The Grey de son titre original, est un survival réalisé par Joe Carnahan.
Le point de départ est simple. Une station d'ouvriers en Alaska, une zone de perdition hors du monde, un protagoniste désespéré qui s'interroge en voix-off sur les raisons qui le poussent à continuer sans elle.
Présenté comme totalement suicidaire dès le début du métrage, John Ottway (Liam Neeson) raconte. Son rôle tout d'abord, celui de protéger les autres ouvriers des attaques récurrentes des loups avoisinants le site. Puis il s'interroge, sur les raisons qui l'ont conduit à se réfugier là, aux confins du monde, parmi certains anciens bagnards. A la veille de repartir par avion pour regagner le monde civilisé, il tente à nouveau d'en finir en s'isolant et en plaçant le canon de son fusil dans la bouche. Mais il échoue à appuyer sur la détente et semble se donner une chance de continuer et de revenir vers le monde qu'il a voulu fuir. Ce n'est pourtant pas à lui qu'il s'adresse dans chacun de ses monologues intérieurs, mais à elle. De son grand amour, nous n'en aurons qu'une image récurrente, étendue sur un lit, son visage serein tourné vers lui et la caméra, un sourire rassurant aux lèvres, et lui demandant de ne pas avoir peur. Mais peur de quoi ?
Car ensuite se produit l'accident. Lors du vol qui le ramène lui et une bonne partie de ses collègues vers le gros de l'humanité, l'avion subit une avarie et s'écrase en zone inhabitée. Un vrai no man's land glacial, des étendues de neige à perte de vue, un blizzard qui menace à tout moment, et les loups... Car bien sûr, ils sont tombés sur leur territoire et plus encore que leur appétit, les loups ont l'instinct de meute et de territoire. Ce qui fait de John Ottway, le plus à même de mener le peu de survivants du crash qui reste loin de la portée des canidés voraces.

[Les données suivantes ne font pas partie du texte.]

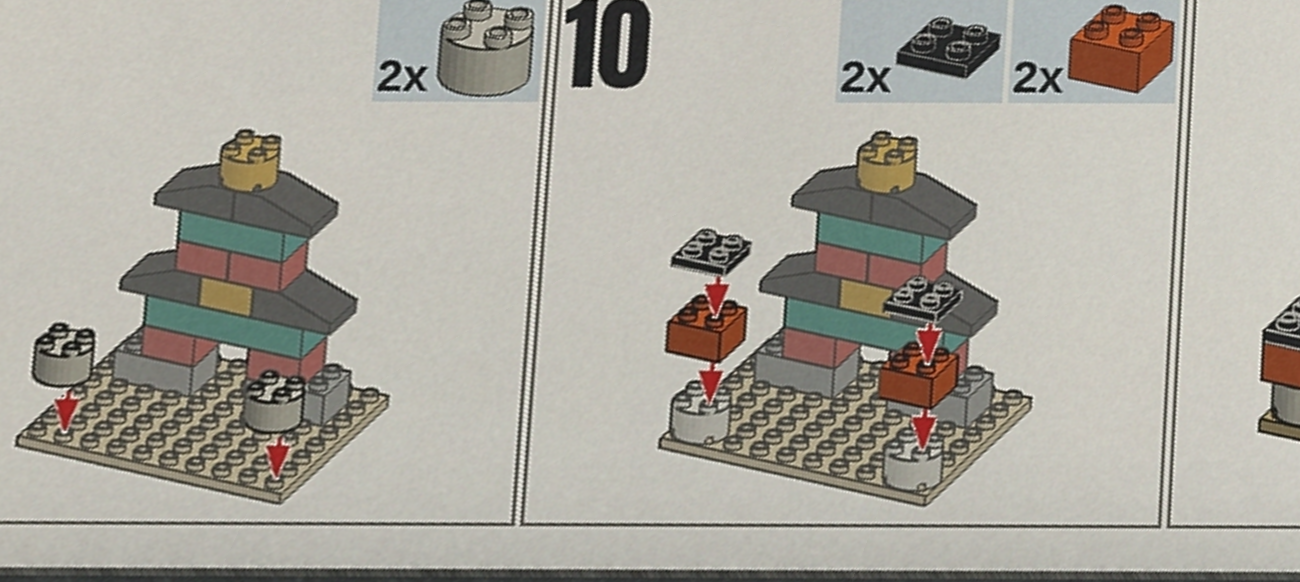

Certains ont beaucoup critiqué la véracité des attaques des loups dans le métrage, leur omniprésence, et leur aspect parfois peu crédible, la faute à des CGI plus que nécessaires quand on sait que la nature instable du loup en fait pour les dresseurs l'animal le plus difficile à diriger. On aura aussi pas mal critiqué à l'époque la gueule et l'appétit de Bruce, le squale meurtrier de Jaws, dans un tout autre registre cependant.
Critiquer l'hostilité des loups dans The Grey, la crédibilité de leurs attaques incessantes sur les protagonistes, c'est ignorer purement et simplement le véritable propos du film. The Grey ne traite que sur la forme de loups et de rapports humains conflictuels, il fait d'ailleurs l'inévitable parallèle entre l'homme et la bête. L'homme est un loup pour l'homme, vous vous souvenez ?
Dans le fond, la thématique du film n'en est que plus grave. Car c'est bien de la mort que traite le film ou plutôt de l'appréhension de la mort. Il y a d'abord la tentative de suicide du personnage principal, puis l'agonie d'un homme que Ottway accompagne par des paroles rassurantes sans jamais lui cacher qu'il va mourir. Puis les premiers loups attaquent, s'ensuit un blizzard meurtrier, et les compagnons d'infortune d'Ottway tombent au fur et à mesure autour de lui.


Qualifier le scénario du film de récit d'initiation serait peut-être exagéré, pourtant il en présente plusieurs caractéristiques dont la moindre est le périple d'un héros au bout duquel il se trouve enfin.
Voir le personnage de Liam Neeson suicidaire au début du film et ensuite s'accrochant farouchement à la vie, menant un combat désespéré contre une nature hostile à toute trace d'humanité, c'est voir le paradoxe d'un homme qui n'a plus aucune raison de vouloir vivre mais qui se bat quand même sans que l'on sache réellement quelles sont ses raisons. Le fait-il pour aider et mener ses camarades hors de danger, le fait-il pour lui, pour se prouver quelque-chose, que la vie est un combat auquel il ne veut décidément pas renoncer, ou par simple instinct de survie ?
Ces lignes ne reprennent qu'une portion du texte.